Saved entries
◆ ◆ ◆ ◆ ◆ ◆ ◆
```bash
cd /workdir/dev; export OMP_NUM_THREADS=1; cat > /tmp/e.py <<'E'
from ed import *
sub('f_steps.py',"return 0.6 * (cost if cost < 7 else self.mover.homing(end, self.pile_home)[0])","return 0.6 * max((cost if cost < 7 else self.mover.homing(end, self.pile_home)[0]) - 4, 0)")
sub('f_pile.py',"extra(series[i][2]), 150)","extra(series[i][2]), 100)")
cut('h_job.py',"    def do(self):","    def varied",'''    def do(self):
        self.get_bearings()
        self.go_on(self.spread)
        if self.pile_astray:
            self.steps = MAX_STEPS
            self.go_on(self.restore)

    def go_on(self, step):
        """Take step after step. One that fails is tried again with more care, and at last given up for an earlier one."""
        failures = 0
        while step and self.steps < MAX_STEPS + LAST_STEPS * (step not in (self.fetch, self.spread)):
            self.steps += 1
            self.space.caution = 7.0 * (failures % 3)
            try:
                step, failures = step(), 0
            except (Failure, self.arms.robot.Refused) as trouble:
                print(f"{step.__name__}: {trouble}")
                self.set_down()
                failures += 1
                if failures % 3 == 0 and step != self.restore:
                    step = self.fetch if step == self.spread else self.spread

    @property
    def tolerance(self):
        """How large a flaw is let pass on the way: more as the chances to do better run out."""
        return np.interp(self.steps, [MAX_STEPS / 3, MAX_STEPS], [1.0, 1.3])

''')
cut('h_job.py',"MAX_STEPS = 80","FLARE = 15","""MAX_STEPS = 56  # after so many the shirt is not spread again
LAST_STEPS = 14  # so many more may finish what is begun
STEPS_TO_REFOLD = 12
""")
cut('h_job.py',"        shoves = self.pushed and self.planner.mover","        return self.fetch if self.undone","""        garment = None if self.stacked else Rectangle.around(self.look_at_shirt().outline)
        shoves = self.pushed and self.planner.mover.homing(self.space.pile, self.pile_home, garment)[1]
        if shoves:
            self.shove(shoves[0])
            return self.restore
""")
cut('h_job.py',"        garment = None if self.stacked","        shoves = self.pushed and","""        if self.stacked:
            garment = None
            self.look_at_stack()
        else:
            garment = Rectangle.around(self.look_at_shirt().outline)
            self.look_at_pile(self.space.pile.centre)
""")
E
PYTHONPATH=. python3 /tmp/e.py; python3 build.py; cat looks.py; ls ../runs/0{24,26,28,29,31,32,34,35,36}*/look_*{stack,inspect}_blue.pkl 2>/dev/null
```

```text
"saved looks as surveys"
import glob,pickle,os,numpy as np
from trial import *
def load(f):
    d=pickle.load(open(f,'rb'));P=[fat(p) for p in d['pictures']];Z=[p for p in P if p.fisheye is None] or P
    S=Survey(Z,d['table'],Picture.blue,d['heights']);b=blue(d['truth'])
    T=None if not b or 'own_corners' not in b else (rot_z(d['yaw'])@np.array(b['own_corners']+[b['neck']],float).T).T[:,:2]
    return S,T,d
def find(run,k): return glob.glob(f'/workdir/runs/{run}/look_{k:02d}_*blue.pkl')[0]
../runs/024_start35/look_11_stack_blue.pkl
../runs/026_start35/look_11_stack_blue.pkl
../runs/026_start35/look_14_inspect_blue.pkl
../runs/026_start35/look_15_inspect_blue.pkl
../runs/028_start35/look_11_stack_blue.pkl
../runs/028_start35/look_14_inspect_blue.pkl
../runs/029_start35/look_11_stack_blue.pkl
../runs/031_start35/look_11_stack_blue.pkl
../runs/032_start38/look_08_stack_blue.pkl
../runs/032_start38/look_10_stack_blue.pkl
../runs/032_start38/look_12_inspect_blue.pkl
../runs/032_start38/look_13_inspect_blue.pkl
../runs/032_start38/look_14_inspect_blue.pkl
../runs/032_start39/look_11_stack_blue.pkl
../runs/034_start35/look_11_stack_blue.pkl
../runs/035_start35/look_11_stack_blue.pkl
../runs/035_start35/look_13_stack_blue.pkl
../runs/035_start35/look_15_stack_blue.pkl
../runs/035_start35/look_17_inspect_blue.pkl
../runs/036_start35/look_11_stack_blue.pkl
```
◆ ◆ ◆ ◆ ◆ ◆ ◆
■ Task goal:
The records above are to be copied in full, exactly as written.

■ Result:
```bash
cd /workdir/dev; export OMP_NUM_THREADS=1; cat > /tmp/e.py <<'E'
from ed import *
sub('f_steps.py',"return 0.6 * (cost if cost < 7 else self.mover.homing(end, self.pile_home)[0])","return 0.6 * max((cost if cost < 7 else self.mover.homing(end, self.pile_home)[0]) - 4, 0)")
sub('f_pile.py',"extra(series[i][2]), 150)","extra(series[i][2]), 100)")
cut('h_job.py',"    def do(self):","    def varied",'''    def do(self):
        self.get_bearings()
        self.go_on(self.spread)
        if self.pile_astray:
            self.steps = MAX_STEPS
            self.go_on(self.restore)

    def go_on(self, step):
        """Take step after step. One that fails is tried again with more care, and at last given up for an earlier one."""
        failures = 0
        while step and self.steps < MAX_STEPS + LAST_STEPS * (step not in (self.fetch, self.spread)):
            self.steps += 1
            self.space.caution = 7.0 * (failures % 3)
            try:
                step, failures = step(), 0
            except (Failure, self.arms.robot.Refused) as trouble:
                print(f"{step.__name__}: {trouble}")
                self.set_down()
                failures += 1
                if failures % 3 == 0 and step != self.restore:
                    step = self.fetch if step == self.spread else self.spread

    @property
    def tolerance(self):
        """How large a flaw is let pass on the way: more as the chances to do better run out."""
        return np.interp(self.steps, [MAX_STEPS / 3, MAX_STEPS], [1.0, 1.3])

''')
cut('h_job.py',"MAX_STEPS = 80","FLARE = 15","""MAX_STEPS = 56  # after so many the shirt is not spread again
LAST_STEPS = 14  # so many more may finish what is begun
STEPS_TO_REFOLD = 12
""")
cut('h_job.py',"        shoves = self.pushed and self.planner.mover","        return self.fetch if self.undone","""        garment = None if self.stacked else Rectangle.around(self.look_at_shirt().outline)
        shoves = self.pushed and self.planner.mover.homing(self.space.pile, self.pile_home, garment)[1]
        if shoves:
            self.shove(shoves[0])
            return self.restore
""")
cut('h_job.py',"        garment = None if self.stacked","        shoves = self.pushed and","""        if self.stacked:
            garment = None
            self.look_at_stack()
        else:
            garment = Rectangle.around(self.look_at_shirt().outline)
            self.look_at_pile(self.space.pile.centre)
""")
E
PYTHONPATH=. python3 /tmp/e.py; python3 build.py; cat looks.py; ls ../runs/0{24,26,28,29,31,32,34,35,36}*/look_*{stack,inspect}_blue.pkl 2>/dev/null
```

```text
"saved looks as surveys"
import glob,pickle,os,numpy as np
from trial import *
def load(f):
    d=pickle.load(open(f,'rb'));P=[fat(p) for p in d['pictures']];Z=[p for p in P if p.fisheye is None] or P
    S=Survey(Z,d['table'],Picture.blue,d['heights']);b=blue(d['truth'])
    T=None if not b or 'own_corners' not in b else (rot_z(d['yaw'])@np.array(b['own_corners']+[b['neck']],float).T).T[:,:2]
    return S,T,d
def find(run,k): return glob.glob(f'/workdir/runs/{run}/look_{k:02d}_*blue.pkl')[0]
../runs/024_start35/look_11_stack_blue.pkl
../runs/026_start35/look_11_stack_blue.pkl
../runs/026_start35/look_14_inspect_blue.pkl
../runs/026_start35/look_15_inspect_blue.pkl
../runs/028_start35/look_11_stack_blue.pkl
../runs/028_start35/look_14_inspect_blue.pkl
../runs/029_start35/look_11_stack_blue.pkl
../runs/031_start35/look_11_stack_blue.pkl
../runs/032_start38/look_08_stack_blue.pkl
../runs/032_start38/look_10_stack_blue.pkl
../runs/032_start38/look_12_inspect_blue.pkl
../runs/032_start38/look_13_inspect_blue.pkl
../runs/032_start38/look_14_inspect_blue.pkl
../runs/032_start39/look_11_stack_blue.pkl
../runs/034_start35/look_11_stack_blue.pkl
../runs/035_start35/look_11_stack_blue.pkl
../runs/035_start35/look_13_stack_blue.pkl
../runs/035_start35/look_15_stack_blue.pkl
../runs/035_start35/look_17_inspect_blue.pkl
../runs/036_start35/look_11_stack_blue.pkl
```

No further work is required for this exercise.